El amor es un arco. ¿Qué tipo de arco? ¿Qué tan separados deben estar los extremos? ¿Cómo darnos cuenta si se está perdiendo la figura; si se está rompiendo o se está aplanando? ¿Se puede volver a obtener el arco perfecto una vez que se deshizo? Se supone que, en todo aspecto de la vida, no hay que irse a los extremos, sino mantenerse en el punto intermedio; el justo medio, como diría Aristóteles. Sin embargo, no tenemos muy clara la forma en que hay que descubrir o establecer ese punto medio, llegar a él y quedarnos ahí; los extremos, cual polos magnéticos, parecen estar jalando de nosotros todo el tiempo y atrayéndonos hacia su campo de fuerza, tan destructivo muchas veces. En este sentido, y hablando del amor, me inquieta más cuando los extremos se juntan demasiado, pues creo que es cuando más se pueden complicar las cosas. Si el arco se está aplanando, si los extremos se separan cada vez más, puede ser que no haya amor en realidad, que esté muriendo, que se esté olvidando, o que, simplemente, cada punta haya encontrado un nuevo camino. Y, aunque no digo que sea fácil, puede resultar menos desgastante y depresivo que enfrentarse a una ruptura total de lo que se estaba construyendo y que, accidentalmente, se dejó acercarse hasta el punto de quiebre, hasta cuando sólo quedan unas líneas paralelas.

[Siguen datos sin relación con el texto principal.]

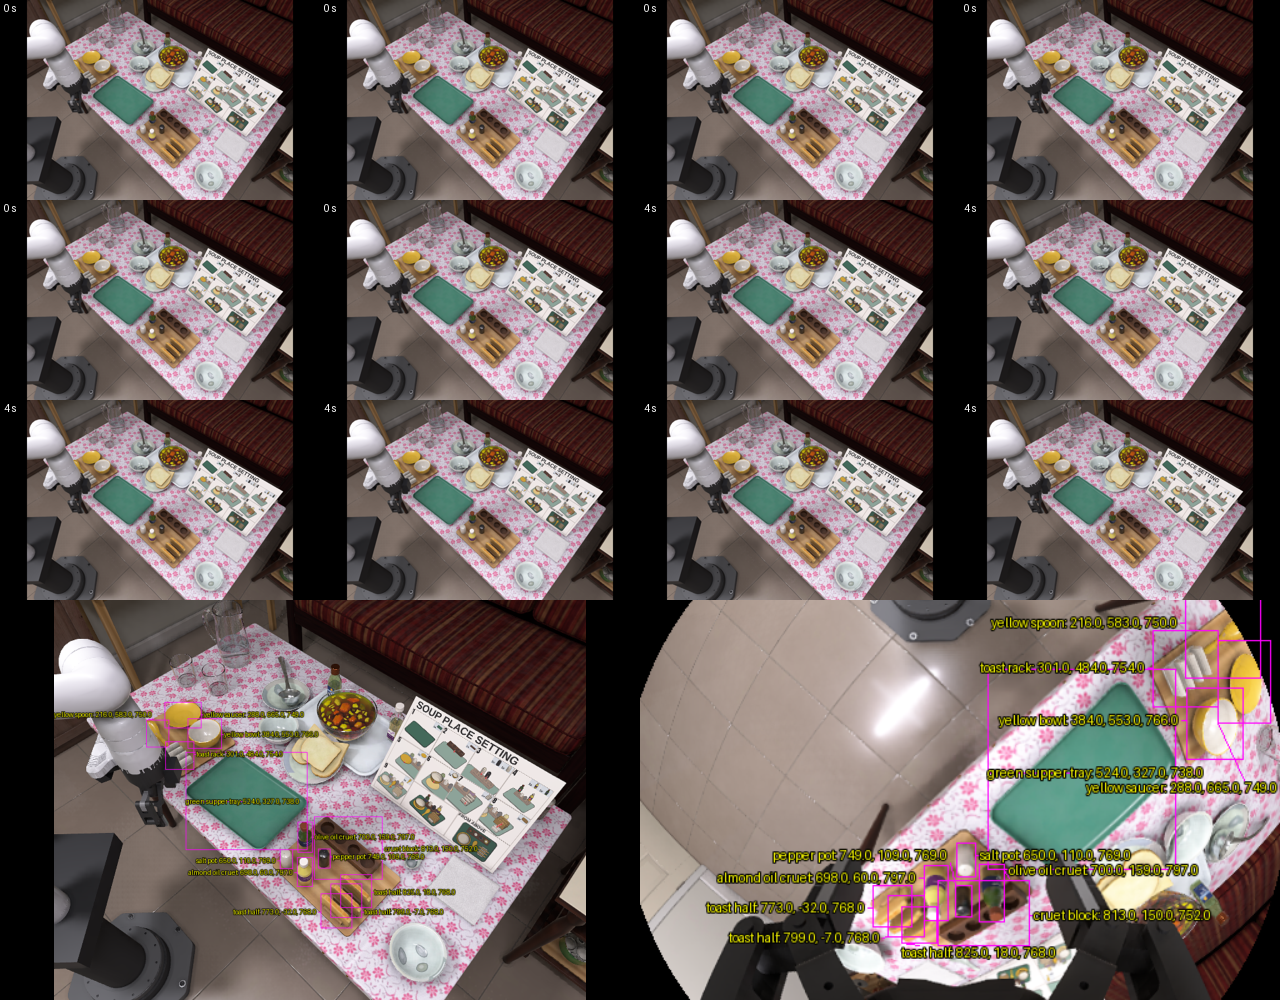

En las relaciones, se dice y se sabe, la dependencia mutua es mala. El amor se trata de compartir la vida propia con otra, complementar, apoyar, motivar… no de olvidarse de uno mismo y vivir por y para la otra persona, única y exclusivamente. Una relación no se trata de volverse uno al grado de que ninguna de las partes pueda existir sin la otra. El amor es la suma de dos, que resulta en algo hermoso que motiva a ambas partes a tomarse de la mano y avanzar juntos, pero cada quien dando sus propios pasos. Y las complicaciones empiezan cuando, aun sabiendo esto, nos esforzamos por unir tanto los caminos que deje de distinguirse el que cada uno debe caminar por su cuenta; nos empeñamos en ser ese “uno” que puede terminar por destruir a los dos. Y, todavía peor, ese esfuerzo inconsciente que hacemos se siente bien; tan bien, que no nos damos cuenta de lo malo que puede resultar y de que hay que ponerle un alto. Y así, podemos llegar al quiebre, a que el arco se rompa y no se pueda volver a pegar.

Quisiera no romper los arcos, y tampoco dejar que se aplanen; sin embargo, al parecer, es algo difícil de controlar o, por lo menos, de detener si ya sucedió. Al parecer, es otra de las múltiples complicaciones que hacen del amor algo tan único y especial. He aquí una cosa más que he descubierto de este sentimiento y que espero tener en mente en el futuro… hasta en el amor (si no es que, sobretodo en el amor) hay que aprender a no cometer los mismo errores dos veces. Recordemos, pues, nuestras clases de geometría e intentemos vivir en arcos perfectos que no se rompan ni se aplanen… que no desaparezcan.